Our results also show that urban expansion will result in a 1.8-2.4% loss of global croplands by 2030, with substantial regional disparities. About 80% of global cropland loss from urban expansion will take place in Asia and Africa. In both Asia and Africa, much of the cropland that will be lost is more than twice as productive as national averages. Asia will experience the highest absolute loss in cropland while African countries will experience the highest percentage loss of cropland. Globally, the croplands that are likely to be lost were responsible for 3-4% of worldwide crop production in 2000. Urban expansion is expected to take place on cropland that is 1.77 times more productive than the global average. The loss of cropland is likely to be accompanied by other sustainability risks, and threatens livelihoods, with diverging characteristics for different mega-urban regions. Governance of urban area expansion thus emerges as a key area for securing livelihoods in the agrarian economies of the Global South.

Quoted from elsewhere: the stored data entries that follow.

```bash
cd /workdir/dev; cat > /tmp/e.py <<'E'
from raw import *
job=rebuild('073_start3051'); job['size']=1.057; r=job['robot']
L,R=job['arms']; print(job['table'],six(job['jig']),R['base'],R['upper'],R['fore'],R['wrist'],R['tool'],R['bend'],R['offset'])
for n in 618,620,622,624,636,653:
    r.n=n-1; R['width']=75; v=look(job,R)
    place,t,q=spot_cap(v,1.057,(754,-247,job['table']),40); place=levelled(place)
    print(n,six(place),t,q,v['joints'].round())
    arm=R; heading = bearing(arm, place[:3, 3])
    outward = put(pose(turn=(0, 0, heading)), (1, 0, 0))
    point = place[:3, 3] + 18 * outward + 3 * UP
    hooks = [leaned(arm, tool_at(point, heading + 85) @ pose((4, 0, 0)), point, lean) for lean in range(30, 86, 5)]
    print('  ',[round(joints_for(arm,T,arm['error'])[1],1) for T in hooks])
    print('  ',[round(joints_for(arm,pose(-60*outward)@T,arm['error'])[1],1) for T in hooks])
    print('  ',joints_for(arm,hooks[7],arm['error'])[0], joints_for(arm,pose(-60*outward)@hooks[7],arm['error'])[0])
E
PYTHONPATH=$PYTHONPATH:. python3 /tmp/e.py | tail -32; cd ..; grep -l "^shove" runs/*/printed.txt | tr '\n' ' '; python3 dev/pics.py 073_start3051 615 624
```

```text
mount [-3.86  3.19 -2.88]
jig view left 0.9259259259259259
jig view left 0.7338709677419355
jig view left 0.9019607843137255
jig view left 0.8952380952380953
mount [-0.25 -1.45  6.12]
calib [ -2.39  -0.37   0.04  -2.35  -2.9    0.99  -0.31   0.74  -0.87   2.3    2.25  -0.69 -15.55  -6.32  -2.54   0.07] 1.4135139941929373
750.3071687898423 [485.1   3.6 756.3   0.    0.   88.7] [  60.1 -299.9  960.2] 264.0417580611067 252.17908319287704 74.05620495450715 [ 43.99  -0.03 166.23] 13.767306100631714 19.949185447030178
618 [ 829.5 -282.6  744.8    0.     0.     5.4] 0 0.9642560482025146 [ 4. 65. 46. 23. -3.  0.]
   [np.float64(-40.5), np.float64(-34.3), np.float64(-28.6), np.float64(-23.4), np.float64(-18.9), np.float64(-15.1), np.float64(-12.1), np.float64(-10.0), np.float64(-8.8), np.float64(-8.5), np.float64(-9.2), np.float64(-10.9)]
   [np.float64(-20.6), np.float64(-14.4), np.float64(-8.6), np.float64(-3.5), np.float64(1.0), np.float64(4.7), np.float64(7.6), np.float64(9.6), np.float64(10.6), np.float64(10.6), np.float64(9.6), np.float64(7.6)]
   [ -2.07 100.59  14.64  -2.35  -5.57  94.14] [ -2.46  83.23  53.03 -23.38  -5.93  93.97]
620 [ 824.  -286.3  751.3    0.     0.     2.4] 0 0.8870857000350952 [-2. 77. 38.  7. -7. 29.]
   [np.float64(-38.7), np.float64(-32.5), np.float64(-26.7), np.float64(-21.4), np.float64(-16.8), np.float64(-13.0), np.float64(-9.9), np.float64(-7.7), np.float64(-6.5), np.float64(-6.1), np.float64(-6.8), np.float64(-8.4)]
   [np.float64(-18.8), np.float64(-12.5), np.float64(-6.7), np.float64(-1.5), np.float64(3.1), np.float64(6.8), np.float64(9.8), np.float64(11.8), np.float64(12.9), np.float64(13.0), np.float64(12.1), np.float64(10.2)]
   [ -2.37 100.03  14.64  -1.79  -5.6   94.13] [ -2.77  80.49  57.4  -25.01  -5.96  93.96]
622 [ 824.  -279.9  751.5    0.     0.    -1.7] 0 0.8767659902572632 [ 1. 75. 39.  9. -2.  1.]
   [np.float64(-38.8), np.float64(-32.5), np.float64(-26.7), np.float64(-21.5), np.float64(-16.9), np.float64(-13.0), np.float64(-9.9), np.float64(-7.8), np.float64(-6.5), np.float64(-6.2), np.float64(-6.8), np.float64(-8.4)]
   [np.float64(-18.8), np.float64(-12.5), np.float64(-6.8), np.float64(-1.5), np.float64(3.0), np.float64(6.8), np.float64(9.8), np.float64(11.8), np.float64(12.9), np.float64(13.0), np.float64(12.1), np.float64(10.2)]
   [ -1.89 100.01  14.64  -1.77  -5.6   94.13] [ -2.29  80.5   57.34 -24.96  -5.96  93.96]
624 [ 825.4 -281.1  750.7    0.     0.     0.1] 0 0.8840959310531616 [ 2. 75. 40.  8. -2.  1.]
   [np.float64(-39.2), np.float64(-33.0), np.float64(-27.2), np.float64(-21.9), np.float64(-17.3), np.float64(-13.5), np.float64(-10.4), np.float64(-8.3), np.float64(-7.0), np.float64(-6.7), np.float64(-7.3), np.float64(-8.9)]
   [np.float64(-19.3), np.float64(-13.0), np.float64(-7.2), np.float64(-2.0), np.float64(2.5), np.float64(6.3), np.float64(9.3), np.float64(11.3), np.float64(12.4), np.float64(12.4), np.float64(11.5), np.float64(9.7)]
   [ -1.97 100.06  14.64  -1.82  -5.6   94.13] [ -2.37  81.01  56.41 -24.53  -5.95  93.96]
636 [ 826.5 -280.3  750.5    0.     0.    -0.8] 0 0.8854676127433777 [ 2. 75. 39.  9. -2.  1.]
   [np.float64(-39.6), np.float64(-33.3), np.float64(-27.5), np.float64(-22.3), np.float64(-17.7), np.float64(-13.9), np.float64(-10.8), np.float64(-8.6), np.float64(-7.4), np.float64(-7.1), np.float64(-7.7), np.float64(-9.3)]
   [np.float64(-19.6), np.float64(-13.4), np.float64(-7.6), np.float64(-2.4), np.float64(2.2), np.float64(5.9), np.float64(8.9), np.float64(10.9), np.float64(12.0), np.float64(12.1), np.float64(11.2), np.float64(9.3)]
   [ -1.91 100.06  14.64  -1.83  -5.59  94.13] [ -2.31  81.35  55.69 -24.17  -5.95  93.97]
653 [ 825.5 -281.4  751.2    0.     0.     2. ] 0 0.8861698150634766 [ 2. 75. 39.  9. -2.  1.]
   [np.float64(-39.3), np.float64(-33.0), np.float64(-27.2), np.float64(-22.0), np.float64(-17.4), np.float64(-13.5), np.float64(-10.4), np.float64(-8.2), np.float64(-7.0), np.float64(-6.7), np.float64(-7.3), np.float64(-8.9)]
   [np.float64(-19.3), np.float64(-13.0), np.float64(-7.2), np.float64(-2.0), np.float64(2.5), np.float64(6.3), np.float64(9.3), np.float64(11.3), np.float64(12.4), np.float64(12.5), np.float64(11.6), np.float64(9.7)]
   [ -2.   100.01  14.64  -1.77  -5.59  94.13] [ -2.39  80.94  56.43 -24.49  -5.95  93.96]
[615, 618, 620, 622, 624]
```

This seminar will not be filmed.
Bio:
Karen Seto is Associate Dean for Research and Professor at the Yale School of Forestry and Environmental Studies. She is an expert in characterizing and forecasting urbanization, urban mitigation of climate change, and satellite remote sensing. She has pioneered methods to reconstruct land-use dynamics with satellite data and to forecast the expansion of urban areas. She was a Coordinating Lead Author for the IPCC Fifth Assessment Report, and has served on many U.S. National Research Council Committees, including the NRC Committee on Pathways to Urban Sustainability. She was a founding co-chair of the Urbanization and Global Environmental Change Project of the International Human Dimensions Programme, and Executive Producer of the documentary film, “10,000 Shovels: Rapid Urban Growth in China.” From 2000 to 2008, she was on the faculty at Stanford University, in the Woods Institute for the Environment and the School of Earth Sciences. She was named an Aldo Leopold Leadership Fellow in 2009. She joined the Yale faculty in 2008.